A AEDEC também apresentou Impugnação à Contestação da Cocamar (fls. 113/171). A Cocamar apresentou Impugnação ao valor da causa (fl. 173). Sobreveio r. sentença que julgou extinto o processo, nos termos do artigo art. 267, inc. VI do CPC, sem resolução de mérito, ante a falta de pressuposto processual. Condenou a parte autora à litigância de má-fé, no percentual de 1% sobre o valor da causa, nos termos do art. 18, caput, CPC. Condenou, ainda, ao pagamento das custas processuais, além dos honorários advocatícios, que foram fixados em R$ 1.500,00. Julgou por fim, improcedente a Impugnação ao valor da causa (fls. 180/188). Insatisfeita com a decisão proferida, a AEDEC interpôs o presente recurso de Apelação arguindo, dentre vários pontos, que o fato de não constar, na matrícula do imóvel, a averbação da Reserva Legal já seria prova suficiente para a propositura da lide. Argui que o entendimento jurisprudencial a respeito da necessidade de averbação da Reserva Legal é no sentido de que, enquanto não implantado o CAR, como no Estado do Paraná, persiste a obrigação de averbação na matrícula imobiliária.
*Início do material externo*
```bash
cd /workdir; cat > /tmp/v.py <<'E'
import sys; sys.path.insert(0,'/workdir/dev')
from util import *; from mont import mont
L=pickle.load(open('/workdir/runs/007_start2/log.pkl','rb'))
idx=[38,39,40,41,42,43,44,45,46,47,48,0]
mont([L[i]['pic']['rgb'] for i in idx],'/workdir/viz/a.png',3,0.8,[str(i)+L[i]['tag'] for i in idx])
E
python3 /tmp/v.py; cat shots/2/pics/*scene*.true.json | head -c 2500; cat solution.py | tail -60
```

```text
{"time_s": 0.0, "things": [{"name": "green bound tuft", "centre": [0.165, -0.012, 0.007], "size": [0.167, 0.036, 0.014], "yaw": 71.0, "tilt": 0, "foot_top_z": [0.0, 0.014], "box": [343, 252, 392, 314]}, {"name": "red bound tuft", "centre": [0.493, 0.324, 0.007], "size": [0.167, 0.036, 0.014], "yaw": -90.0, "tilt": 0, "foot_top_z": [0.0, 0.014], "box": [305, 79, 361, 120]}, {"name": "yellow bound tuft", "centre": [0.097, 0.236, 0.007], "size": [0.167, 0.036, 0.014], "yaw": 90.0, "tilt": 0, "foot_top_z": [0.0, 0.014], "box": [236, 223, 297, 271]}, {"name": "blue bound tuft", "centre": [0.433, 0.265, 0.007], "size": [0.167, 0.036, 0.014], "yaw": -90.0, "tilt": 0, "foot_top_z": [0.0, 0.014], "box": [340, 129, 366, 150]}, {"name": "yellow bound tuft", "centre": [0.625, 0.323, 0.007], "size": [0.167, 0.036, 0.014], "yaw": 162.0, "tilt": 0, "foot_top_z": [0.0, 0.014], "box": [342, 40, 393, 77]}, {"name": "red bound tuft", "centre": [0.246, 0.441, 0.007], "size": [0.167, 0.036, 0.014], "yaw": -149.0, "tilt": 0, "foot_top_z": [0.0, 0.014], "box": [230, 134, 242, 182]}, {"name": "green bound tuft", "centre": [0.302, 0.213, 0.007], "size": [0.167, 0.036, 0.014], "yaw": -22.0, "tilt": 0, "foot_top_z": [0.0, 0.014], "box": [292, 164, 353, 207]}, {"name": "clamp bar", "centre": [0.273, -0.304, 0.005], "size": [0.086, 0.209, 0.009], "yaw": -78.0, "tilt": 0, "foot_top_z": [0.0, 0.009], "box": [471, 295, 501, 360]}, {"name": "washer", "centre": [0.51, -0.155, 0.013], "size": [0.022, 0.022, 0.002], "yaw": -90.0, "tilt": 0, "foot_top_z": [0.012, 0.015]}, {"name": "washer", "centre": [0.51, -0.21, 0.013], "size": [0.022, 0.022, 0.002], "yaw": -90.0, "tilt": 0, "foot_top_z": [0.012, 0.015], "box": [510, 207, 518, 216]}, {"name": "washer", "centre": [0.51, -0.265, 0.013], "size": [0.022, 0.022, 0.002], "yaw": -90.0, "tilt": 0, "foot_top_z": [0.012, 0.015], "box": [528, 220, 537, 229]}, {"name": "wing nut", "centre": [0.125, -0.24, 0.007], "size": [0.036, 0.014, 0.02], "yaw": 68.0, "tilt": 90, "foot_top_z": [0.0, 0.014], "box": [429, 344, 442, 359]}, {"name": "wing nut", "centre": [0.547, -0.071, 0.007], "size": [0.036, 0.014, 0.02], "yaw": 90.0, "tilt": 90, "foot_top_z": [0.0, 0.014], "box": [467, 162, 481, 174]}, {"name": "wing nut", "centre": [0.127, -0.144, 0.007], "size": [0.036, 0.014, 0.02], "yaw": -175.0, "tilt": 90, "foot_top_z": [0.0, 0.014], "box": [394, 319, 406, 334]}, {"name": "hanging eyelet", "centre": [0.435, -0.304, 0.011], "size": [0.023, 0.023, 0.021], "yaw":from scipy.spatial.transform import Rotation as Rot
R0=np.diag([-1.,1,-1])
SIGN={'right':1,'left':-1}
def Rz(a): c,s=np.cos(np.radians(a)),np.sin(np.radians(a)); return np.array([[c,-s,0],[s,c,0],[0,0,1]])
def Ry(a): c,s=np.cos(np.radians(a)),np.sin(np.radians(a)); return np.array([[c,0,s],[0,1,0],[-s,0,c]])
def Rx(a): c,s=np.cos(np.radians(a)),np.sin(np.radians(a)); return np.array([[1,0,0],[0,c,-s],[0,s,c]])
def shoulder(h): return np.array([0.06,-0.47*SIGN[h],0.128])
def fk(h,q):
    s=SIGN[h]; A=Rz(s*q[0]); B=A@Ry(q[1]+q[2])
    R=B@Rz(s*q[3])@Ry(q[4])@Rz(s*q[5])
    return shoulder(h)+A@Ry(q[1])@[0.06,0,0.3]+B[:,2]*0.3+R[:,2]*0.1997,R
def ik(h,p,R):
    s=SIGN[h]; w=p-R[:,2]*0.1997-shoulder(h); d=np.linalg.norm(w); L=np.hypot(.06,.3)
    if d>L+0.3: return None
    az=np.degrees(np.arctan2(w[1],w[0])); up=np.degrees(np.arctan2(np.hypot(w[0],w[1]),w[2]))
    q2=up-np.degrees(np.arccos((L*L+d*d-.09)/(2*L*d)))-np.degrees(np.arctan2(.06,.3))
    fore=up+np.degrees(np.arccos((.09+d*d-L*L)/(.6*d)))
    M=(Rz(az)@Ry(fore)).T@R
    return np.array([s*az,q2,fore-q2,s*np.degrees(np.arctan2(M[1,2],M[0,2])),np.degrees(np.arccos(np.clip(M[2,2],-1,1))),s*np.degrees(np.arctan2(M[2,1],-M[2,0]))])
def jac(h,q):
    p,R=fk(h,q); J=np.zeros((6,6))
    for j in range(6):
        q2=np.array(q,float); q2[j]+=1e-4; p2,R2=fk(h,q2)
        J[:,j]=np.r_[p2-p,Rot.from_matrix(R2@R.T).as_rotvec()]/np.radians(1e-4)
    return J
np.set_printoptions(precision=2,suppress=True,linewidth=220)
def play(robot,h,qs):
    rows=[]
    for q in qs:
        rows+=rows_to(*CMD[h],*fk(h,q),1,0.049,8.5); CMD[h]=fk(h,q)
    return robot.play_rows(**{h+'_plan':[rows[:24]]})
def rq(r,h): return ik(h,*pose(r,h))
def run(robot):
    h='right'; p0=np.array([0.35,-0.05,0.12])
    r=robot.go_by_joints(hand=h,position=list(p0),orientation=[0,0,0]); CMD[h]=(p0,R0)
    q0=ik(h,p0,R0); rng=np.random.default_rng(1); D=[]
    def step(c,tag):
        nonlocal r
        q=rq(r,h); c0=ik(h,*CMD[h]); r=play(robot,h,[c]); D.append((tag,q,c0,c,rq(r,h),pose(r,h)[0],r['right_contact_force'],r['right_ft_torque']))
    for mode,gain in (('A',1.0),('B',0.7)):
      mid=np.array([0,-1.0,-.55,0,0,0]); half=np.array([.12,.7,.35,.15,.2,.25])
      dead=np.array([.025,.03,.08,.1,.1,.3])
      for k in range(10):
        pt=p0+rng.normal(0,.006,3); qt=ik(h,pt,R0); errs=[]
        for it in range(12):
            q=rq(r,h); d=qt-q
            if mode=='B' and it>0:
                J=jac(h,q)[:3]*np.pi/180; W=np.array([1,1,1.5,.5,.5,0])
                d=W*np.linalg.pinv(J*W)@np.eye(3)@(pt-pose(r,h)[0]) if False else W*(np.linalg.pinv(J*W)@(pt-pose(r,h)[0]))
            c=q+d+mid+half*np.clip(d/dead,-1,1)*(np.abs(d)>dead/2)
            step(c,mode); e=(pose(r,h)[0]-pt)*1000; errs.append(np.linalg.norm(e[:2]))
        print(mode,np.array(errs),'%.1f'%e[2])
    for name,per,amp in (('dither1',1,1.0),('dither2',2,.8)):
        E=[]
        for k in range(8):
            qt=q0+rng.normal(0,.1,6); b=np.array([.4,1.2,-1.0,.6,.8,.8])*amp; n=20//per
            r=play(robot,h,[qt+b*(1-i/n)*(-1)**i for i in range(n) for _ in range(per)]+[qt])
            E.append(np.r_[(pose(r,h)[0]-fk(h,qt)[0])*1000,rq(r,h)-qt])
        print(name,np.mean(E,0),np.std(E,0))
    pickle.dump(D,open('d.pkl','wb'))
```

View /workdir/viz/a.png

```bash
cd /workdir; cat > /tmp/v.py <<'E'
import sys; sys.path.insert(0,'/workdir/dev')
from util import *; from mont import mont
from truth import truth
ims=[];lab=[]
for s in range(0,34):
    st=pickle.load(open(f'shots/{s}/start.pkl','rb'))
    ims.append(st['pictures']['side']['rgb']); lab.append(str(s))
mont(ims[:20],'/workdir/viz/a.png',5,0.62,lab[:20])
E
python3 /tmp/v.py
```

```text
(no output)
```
Também explana que a falta da menção de seu endereço na peça inicial, não seria motivo suficiente para extinção do feito, pois segundo os comandos do Código de Processo Civil, caberia ao MM. Juiz determinar a emenda à inicial. Ainda insite que a procuração e outros documentos juntados também conteriam seu endereço, configurando assim rigorismo exagerado por parte do douto julgador. Quanto à condenação à má-fé, argumenta que não poderia haver tal condenação, pois sua tese estaria fundamentada em lei e entendimento jurisprudencial. Pugna, ao final, pelo acolhimento das razões constantes no apelo, declarando-se nula a sentença recorrida. A Cocamar apresentou Contrarrazões (fls. 233/238). A douta Procuradoria Geral de Justiça manifestou- se pelo provimento da Apelação interposta pela AEDEC (fls. 11/19- TJ). VOTO Inicialmente, cumpre consignar que nos termos do art. 19 da Lei n. 4.717/65, e com base na jurisprudência do Egrégio Superior Tribunal de Justiça, o apelo também deve ser conhecido em sede de reexame necessário : "Por aplicação analógica da primeira parte do art.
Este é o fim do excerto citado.